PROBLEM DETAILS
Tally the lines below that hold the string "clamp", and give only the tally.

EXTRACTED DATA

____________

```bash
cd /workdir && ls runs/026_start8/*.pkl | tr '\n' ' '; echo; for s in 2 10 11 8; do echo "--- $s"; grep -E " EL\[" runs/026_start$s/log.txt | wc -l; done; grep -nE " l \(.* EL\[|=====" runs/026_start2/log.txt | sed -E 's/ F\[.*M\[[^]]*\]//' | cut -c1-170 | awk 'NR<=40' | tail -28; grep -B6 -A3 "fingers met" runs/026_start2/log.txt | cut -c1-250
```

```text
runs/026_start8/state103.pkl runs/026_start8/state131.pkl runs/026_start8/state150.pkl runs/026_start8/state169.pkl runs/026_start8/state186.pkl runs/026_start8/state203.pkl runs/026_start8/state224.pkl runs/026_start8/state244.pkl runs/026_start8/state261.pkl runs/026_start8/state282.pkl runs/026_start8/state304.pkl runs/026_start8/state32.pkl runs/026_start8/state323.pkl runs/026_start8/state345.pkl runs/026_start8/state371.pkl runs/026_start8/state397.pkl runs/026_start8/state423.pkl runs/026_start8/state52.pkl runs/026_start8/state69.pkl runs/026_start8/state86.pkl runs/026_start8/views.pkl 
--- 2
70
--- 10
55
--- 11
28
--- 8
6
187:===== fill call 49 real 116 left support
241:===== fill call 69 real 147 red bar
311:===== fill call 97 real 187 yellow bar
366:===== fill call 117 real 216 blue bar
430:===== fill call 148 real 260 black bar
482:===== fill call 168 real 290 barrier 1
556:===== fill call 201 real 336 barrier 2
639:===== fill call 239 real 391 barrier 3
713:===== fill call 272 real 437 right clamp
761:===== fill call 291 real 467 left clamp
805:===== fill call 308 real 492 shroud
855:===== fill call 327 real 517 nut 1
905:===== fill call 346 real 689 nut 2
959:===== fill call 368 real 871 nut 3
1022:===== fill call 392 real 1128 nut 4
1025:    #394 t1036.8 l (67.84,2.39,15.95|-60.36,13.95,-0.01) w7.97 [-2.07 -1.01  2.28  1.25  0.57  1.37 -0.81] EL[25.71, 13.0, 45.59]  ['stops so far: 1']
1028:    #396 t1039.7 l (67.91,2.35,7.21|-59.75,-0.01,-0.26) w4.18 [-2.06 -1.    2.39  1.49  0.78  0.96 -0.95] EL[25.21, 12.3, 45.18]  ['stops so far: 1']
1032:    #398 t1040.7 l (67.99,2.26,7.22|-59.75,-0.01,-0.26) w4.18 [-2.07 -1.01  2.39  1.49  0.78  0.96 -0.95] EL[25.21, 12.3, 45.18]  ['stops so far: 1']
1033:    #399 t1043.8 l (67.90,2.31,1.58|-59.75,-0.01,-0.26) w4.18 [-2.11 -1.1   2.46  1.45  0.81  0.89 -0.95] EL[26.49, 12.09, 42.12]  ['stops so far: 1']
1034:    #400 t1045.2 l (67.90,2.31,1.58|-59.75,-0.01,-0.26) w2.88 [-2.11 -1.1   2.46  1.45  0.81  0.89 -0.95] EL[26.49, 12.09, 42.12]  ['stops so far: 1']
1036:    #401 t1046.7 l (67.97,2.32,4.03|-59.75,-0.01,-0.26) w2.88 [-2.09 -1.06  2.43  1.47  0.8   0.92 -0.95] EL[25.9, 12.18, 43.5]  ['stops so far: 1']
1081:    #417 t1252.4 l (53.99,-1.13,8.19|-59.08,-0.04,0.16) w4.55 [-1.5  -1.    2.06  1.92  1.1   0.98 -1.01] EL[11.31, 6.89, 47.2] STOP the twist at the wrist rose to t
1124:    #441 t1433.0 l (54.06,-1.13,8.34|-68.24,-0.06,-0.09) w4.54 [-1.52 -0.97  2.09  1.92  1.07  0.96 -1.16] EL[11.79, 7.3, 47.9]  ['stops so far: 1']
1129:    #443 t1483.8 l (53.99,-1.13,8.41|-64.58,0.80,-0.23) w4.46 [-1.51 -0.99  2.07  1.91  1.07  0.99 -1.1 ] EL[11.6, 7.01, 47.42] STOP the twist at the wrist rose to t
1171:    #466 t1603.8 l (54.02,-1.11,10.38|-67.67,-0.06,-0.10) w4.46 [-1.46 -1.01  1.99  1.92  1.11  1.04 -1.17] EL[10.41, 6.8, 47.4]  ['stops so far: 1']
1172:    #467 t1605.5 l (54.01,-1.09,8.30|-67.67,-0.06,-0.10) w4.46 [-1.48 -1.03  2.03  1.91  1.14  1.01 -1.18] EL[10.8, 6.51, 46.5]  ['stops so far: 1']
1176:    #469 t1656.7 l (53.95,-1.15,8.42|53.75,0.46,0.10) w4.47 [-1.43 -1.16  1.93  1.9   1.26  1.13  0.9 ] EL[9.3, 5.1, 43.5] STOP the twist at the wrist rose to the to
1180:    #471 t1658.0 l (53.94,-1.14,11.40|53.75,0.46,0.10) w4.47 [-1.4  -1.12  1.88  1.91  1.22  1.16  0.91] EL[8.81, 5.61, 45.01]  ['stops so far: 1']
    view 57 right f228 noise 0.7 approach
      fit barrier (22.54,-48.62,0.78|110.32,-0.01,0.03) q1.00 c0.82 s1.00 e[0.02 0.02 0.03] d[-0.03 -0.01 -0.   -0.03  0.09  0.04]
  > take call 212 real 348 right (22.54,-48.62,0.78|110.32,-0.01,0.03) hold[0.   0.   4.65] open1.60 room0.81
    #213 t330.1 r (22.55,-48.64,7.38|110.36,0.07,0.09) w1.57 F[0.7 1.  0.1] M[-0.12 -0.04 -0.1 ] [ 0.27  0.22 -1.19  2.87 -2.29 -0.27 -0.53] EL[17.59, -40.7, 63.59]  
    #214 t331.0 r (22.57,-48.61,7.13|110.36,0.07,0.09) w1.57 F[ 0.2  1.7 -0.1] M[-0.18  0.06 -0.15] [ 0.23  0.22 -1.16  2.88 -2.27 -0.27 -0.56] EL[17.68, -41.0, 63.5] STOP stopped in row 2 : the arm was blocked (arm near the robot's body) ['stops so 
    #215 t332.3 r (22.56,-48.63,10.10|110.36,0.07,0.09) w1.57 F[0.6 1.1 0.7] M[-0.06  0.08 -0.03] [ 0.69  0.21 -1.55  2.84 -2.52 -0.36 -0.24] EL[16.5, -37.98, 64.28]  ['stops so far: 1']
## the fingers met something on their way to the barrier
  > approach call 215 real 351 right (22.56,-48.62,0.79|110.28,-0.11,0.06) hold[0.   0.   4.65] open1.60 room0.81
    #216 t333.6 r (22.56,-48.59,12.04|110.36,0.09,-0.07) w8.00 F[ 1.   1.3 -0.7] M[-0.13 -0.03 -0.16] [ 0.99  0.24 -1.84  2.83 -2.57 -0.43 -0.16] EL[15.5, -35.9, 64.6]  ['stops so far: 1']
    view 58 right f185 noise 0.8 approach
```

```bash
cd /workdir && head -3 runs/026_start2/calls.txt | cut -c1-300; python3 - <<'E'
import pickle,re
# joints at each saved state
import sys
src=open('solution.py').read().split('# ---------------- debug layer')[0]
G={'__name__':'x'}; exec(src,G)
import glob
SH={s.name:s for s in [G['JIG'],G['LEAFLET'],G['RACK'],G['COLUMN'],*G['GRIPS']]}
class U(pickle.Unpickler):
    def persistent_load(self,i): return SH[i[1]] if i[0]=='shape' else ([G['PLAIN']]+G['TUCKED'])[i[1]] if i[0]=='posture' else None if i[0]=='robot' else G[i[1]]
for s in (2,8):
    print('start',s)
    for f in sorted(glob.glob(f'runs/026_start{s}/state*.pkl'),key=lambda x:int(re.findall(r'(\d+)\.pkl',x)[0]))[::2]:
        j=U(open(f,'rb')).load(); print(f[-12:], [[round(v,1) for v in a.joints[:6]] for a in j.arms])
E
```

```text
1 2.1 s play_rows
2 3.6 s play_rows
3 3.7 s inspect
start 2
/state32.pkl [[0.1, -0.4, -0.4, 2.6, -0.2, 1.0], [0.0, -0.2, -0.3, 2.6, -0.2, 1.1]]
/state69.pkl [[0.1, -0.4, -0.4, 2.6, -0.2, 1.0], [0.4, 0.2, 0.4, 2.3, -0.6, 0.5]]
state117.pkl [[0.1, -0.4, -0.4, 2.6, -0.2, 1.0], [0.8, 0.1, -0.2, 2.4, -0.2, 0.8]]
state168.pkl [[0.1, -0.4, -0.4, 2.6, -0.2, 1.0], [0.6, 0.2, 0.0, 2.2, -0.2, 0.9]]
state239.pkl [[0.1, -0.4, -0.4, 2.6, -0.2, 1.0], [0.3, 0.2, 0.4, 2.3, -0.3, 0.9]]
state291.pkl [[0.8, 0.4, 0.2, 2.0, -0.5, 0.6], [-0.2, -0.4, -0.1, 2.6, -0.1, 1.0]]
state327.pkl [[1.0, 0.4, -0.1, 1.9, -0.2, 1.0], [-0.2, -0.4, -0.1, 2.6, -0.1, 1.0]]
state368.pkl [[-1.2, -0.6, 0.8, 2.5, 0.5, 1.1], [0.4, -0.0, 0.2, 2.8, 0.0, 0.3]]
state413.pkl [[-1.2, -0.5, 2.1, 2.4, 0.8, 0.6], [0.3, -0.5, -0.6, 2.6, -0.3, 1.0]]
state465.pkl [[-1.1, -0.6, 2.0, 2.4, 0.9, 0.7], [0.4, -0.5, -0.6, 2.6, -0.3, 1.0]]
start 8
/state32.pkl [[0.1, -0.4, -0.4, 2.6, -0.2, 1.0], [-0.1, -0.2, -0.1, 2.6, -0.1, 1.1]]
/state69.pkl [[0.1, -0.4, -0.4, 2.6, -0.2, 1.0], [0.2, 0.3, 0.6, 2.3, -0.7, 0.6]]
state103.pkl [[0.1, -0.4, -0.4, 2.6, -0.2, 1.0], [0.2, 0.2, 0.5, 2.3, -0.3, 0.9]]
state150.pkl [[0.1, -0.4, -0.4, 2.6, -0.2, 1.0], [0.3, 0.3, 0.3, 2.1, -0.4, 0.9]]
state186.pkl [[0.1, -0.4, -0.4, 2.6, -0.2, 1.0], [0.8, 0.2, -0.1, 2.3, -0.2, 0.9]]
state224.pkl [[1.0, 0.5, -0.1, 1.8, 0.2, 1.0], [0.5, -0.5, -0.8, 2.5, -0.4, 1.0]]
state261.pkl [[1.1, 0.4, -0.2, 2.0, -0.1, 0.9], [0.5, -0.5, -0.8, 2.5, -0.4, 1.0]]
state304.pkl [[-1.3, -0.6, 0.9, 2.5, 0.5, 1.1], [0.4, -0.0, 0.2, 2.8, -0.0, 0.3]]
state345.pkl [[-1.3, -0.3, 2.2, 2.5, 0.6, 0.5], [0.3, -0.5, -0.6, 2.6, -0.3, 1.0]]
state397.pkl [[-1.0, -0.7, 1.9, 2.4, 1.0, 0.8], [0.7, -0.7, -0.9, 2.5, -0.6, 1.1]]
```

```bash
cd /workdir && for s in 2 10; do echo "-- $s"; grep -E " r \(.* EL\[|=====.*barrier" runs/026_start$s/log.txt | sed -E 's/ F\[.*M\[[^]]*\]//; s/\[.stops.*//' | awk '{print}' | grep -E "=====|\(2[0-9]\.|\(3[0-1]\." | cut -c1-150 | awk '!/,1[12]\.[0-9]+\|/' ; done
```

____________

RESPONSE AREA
2